Georgia as a Testbed for Hepatitis C Elimination — Reuters

Gilead Sciences, a US-based biopharmaceutical company that specializes in developing innovative medicines, uses Georgia as a global example to back up its belief that the hepatitis C can be eliminated with proper government funding. The healthcare program initiated by David Sergeenko, country’s minister of health, by which the minister proposed to eliminated Hepatitis C in the country is viewed as a potential success story in the United States. Georgia’s “manageable size” highly contributes to this view, according to Gilead Sciences’ head of corporate and medical affairs. 

Reuters reported last week that the unprecedented program will make Georgia a “testbed for uprooting the liver-destroying disease.”

“Georgia has the world’s third highest prevalence of hepatitis C, after Egypt and Mongolia, with nearly 7 percent of adults carrying the virus. It also has a wide range of viral variations and different types of patients,” — Reuters writes. The country’s “manageable size,” with the population of 4,5 million, is believed to be a great factor in using Georgia as the test vehicle for the experiment. 

“It is a nice country for us to evaluate,” Gregg Alton, Gilead Sciences’ head of corporate and medical affairs told Reuters.

Sergeenko Health minister
Georgia’s health minster David Sergeenko, whose Hepatitis C program is viewed as having global potential in the United States

Thus, Mr Sergeenko’s program received a positive evaluation in the United States, with the country’s Center for Disease Control and Prevention backing his initiative in material terms as well. According to Reuters, the Center will cover firs 5,000 patients’ costs in 2015, with the next stage expected to get as big as 20,000 Hepatitis C-affected individuals a year.

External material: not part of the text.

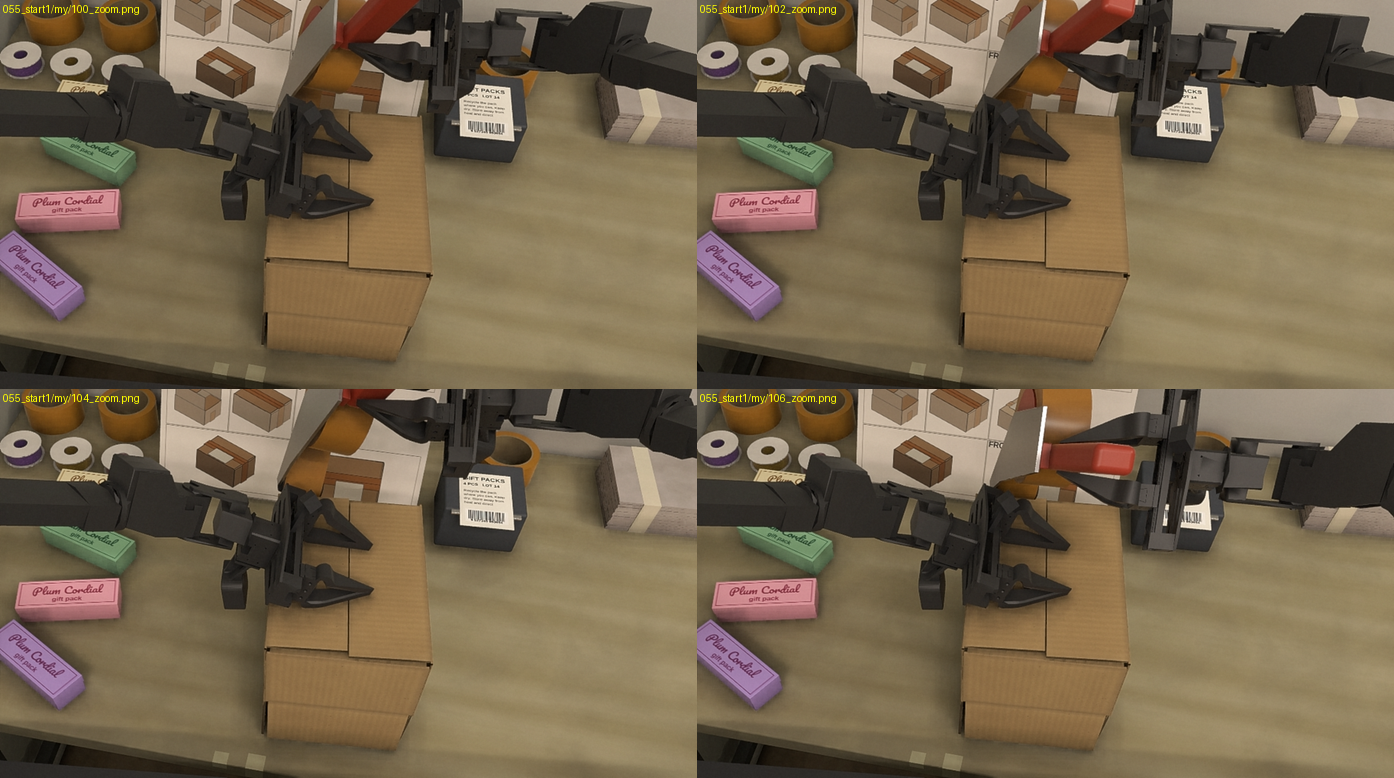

“Gilead’s hepatitis C drugs, and rival products from the likes of AbbVie, can cure hepatitis C but are out of reach at Western prices to patients in poor countries, with a single Sovaldi pill costing $1,000 in the United States.While Gilead has slashed the price for several low-income countries to $300 per bottle of 28 pills, it also wants to involve international donors in a broad eradication drive,”– Reuters writes. 

“We will take the Georgia data to other countries around the world to really make the case that investment can fundamentally change the disease over time,” Alton told the news agency Reuters.